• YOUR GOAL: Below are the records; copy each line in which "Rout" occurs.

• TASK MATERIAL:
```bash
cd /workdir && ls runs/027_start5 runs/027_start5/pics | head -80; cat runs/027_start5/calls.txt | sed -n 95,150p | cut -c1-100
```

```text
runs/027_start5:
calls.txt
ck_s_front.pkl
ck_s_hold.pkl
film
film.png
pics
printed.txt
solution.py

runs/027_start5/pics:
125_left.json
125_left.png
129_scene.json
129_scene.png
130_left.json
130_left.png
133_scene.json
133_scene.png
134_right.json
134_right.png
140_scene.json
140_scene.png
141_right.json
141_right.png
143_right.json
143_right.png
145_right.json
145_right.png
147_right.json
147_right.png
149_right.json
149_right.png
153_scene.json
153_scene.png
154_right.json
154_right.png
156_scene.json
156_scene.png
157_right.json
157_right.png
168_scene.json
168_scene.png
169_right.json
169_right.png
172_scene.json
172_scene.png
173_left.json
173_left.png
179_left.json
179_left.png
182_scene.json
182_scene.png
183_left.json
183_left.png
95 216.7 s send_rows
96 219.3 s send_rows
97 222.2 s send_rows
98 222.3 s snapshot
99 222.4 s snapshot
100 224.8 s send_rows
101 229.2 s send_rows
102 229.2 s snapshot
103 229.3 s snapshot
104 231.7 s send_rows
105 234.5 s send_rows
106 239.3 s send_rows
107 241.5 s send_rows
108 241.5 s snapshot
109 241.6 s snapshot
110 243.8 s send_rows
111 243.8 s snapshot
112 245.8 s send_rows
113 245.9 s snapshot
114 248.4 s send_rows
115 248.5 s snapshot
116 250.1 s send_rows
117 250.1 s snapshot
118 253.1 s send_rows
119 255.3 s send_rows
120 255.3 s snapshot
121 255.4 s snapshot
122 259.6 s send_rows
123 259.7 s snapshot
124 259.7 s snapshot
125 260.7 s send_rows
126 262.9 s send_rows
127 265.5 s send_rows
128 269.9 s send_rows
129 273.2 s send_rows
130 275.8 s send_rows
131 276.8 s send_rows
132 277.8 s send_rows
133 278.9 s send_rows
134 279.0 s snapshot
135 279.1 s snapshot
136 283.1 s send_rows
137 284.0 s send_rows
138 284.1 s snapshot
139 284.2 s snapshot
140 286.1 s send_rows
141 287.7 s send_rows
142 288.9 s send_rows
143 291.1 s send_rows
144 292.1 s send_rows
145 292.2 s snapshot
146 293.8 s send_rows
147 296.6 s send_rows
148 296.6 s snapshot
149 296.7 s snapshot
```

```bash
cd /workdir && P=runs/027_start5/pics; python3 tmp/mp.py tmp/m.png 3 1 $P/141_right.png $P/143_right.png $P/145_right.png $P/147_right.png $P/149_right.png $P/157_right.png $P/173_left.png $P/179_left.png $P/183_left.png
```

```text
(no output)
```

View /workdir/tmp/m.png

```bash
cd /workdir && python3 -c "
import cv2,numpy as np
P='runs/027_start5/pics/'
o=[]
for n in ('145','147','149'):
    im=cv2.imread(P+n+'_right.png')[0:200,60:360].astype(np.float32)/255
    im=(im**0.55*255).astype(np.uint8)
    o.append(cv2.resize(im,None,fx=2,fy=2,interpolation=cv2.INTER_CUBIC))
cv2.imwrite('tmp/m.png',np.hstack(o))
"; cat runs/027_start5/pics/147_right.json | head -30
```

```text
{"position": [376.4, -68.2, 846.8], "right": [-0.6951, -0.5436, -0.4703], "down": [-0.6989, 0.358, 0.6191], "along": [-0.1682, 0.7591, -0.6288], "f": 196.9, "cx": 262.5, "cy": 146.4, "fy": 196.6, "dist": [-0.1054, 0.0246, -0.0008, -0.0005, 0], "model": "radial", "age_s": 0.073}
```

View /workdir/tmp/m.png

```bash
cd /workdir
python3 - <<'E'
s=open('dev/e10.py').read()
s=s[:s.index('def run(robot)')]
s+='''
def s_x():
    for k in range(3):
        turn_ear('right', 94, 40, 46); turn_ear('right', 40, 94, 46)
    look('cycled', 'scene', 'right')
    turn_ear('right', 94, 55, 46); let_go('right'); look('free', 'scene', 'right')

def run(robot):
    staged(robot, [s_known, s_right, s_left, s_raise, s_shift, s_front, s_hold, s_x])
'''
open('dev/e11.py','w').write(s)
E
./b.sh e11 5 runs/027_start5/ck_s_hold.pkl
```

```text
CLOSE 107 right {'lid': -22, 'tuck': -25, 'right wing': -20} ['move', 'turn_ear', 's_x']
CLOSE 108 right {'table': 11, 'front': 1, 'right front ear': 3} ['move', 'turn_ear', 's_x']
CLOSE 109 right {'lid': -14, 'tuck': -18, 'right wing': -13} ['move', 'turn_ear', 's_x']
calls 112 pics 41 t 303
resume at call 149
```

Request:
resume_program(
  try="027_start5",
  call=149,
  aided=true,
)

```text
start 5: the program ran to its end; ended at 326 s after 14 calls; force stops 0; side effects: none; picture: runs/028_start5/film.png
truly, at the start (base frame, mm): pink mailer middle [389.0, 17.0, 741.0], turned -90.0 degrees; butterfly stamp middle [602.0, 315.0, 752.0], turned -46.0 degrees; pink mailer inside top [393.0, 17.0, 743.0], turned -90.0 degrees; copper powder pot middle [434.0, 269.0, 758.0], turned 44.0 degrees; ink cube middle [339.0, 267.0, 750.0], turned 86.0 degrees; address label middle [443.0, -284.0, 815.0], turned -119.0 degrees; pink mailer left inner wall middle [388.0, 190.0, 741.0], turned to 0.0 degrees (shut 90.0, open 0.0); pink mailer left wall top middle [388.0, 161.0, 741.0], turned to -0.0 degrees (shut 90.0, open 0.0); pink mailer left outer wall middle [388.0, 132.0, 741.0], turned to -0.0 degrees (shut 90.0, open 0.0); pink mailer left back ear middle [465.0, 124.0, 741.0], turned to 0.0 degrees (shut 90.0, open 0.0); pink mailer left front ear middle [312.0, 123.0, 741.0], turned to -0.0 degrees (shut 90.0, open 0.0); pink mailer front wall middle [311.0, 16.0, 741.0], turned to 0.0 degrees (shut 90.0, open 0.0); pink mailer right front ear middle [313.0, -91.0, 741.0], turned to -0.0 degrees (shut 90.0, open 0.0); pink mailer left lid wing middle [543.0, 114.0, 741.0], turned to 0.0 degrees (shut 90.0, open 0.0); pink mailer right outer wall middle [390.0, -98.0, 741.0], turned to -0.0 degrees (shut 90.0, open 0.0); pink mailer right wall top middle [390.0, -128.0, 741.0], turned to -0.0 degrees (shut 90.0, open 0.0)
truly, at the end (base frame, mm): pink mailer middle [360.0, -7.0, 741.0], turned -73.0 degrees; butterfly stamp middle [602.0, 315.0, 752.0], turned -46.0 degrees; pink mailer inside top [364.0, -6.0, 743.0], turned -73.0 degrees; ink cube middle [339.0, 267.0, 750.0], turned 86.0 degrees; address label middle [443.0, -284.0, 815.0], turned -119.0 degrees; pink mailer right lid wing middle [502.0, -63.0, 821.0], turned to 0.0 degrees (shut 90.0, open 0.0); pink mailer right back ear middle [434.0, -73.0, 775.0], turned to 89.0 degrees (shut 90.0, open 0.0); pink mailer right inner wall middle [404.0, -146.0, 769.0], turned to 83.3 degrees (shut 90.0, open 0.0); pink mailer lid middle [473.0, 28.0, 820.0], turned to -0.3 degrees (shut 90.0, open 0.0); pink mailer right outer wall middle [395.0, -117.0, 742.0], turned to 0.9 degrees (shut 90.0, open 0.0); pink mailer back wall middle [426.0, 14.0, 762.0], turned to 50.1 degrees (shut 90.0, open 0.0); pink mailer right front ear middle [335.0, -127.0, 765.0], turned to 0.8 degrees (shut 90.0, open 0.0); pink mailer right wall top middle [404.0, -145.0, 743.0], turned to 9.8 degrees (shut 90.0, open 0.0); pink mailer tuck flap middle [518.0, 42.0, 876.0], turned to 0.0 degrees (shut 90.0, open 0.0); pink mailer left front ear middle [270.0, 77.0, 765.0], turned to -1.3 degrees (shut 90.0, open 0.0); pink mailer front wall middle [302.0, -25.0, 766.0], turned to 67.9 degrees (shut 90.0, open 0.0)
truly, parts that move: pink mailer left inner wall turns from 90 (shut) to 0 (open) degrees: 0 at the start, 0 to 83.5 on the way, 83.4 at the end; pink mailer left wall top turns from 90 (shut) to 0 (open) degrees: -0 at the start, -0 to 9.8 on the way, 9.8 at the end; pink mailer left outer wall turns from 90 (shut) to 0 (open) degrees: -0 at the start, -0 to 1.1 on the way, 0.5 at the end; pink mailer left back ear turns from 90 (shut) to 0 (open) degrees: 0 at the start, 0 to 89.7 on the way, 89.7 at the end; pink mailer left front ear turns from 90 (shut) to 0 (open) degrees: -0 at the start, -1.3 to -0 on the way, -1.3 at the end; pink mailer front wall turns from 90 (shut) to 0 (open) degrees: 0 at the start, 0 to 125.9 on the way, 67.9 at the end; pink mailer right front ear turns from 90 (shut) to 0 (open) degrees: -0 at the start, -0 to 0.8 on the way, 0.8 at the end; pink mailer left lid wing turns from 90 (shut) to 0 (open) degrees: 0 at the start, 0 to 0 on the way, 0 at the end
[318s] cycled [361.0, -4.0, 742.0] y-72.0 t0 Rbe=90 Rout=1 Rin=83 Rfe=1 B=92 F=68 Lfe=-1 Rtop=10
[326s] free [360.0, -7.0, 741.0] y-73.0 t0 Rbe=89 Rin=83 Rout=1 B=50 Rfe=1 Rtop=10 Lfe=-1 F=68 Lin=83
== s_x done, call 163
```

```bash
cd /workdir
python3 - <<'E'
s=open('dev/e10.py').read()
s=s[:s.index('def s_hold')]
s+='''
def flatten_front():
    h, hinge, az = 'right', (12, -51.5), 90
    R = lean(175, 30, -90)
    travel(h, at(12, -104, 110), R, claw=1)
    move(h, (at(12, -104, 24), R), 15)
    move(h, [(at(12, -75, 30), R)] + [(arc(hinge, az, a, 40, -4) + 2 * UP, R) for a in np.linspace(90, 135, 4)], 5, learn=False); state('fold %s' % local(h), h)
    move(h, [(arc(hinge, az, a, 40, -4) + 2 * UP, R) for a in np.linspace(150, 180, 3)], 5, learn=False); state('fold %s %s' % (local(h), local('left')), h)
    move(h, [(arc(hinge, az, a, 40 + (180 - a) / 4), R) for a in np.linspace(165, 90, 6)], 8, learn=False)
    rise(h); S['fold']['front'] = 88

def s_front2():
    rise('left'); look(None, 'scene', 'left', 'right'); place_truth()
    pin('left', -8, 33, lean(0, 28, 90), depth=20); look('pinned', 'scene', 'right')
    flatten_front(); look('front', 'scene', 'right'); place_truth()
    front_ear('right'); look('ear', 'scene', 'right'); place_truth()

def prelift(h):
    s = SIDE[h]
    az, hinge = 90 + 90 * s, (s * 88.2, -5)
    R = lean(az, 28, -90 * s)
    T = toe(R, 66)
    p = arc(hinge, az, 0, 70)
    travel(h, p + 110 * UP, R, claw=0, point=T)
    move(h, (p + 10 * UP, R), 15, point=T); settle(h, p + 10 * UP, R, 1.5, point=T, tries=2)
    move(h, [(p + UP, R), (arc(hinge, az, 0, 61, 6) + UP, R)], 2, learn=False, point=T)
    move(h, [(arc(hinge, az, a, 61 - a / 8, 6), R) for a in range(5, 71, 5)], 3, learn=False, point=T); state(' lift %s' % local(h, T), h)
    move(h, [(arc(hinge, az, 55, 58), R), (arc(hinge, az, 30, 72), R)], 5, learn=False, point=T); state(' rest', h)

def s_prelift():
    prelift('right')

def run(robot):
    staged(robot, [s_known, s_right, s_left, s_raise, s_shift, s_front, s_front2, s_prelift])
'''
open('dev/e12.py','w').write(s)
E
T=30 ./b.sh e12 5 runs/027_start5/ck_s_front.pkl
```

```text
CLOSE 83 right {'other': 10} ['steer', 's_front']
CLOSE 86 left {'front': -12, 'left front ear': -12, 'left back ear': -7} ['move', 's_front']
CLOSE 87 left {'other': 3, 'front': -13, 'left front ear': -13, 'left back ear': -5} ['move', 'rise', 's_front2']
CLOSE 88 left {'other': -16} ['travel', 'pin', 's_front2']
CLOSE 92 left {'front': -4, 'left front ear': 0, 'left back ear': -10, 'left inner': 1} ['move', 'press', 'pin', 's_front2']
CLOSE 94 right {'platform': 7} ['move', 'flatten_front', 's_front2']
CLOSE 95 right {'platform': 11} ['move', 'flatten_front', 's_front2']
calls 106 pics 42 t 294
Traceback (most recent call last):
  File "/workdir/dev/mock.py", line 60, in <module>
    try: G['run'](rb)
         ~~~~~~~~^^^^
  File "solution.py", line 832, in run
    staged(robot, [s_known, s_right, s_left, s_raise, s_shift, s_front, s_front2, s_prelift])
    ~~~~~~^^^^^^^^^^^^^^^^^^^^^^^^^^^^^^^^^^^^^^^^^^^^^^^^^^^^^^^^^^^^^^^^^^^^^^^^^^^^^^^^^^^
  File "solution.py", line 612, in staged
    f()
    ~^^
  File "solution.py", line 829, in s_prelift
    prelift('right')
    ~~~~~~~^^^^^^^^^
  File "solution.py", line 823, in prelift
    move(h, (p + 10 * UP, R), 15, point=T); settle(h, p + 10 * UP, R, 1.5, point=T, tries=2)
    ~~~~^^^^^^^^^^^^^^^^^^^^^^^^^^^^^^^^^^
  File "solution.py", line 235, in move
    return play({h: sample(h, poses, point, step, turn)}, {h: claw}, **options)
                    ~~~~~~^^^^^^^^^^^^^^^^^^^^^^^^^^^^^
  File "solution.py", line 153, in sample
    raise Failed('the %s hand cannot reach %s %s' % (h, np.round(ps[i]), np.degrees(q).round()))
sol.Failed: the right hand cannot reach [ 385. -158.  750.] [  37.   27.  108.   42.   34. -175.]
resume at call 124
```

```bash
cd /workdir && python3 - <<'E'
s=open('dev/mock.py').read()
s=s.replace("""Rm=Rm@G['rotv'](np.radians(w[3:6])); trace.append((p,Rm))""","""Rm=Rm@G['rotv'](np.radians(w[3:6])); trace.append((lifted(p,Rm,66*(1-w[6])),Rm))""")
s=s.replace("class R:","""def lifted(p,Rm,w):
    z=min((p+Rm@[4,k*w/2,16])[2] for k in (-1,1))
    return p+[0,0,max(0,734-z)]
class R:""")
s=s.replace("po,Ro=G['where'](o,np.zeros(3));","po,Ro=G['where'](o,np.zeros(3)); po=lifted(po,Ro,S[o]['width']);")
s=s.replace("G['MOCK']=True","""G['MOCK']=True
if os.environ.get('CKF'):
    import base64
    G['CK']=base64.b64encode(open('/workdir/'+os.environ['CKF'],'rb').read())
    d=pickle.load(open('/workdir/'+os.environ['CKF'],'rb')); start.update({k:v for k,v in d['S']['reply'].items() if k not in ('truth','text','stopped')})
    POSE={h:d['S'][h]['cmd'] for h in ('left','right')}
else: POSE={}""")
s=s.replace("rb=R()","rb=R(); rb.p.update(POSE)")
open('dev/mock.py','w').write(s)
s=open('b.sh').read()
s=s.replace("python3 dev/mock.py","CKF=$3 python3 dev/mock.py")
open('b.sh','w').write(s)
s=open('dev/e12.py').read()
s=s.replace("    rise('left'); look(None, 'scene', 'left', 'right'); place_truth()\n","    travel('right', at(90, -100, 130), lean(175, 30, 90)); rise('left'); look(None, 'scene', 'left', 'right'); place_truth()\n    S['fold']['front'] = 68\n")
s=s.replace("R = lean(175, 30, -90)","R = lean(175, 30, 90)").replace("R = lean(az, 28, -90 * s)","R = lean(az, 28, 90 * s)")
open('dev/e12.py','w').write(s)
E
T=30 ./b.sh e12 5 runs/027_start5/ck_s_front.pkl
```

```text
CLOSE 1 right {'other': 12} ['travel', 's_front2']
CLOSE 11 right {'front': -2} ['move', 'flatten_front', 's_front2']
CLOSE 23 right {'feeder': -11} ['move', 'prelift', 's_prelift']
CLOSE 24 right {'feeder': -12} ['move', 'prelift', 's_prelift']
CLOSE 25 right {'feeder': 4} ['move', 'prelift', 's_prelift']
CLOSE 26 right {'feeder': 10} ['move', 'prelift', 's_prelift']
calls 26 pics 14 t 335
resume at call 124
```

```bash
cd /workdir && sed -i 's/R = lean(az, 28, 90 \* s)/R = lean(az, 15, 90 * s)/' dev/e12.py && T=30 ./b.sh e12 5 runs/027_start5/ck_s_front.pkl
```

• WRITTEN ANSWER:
[318s] cycled [361.0, -4.0, 742.0] y-72.0 t0 Rbe=90 Rout=1 Rin=83 Rfe=1 B=92 F=68 Lfe=-1 Rtop=10
[326s] free [360.0, -7.0, 741.0] y-73.0 t0 Rbe=89 Rin=83 Rout=1 B=50 Rfe=1 Rtop=10 Lfe=-1 F=68 Lin=83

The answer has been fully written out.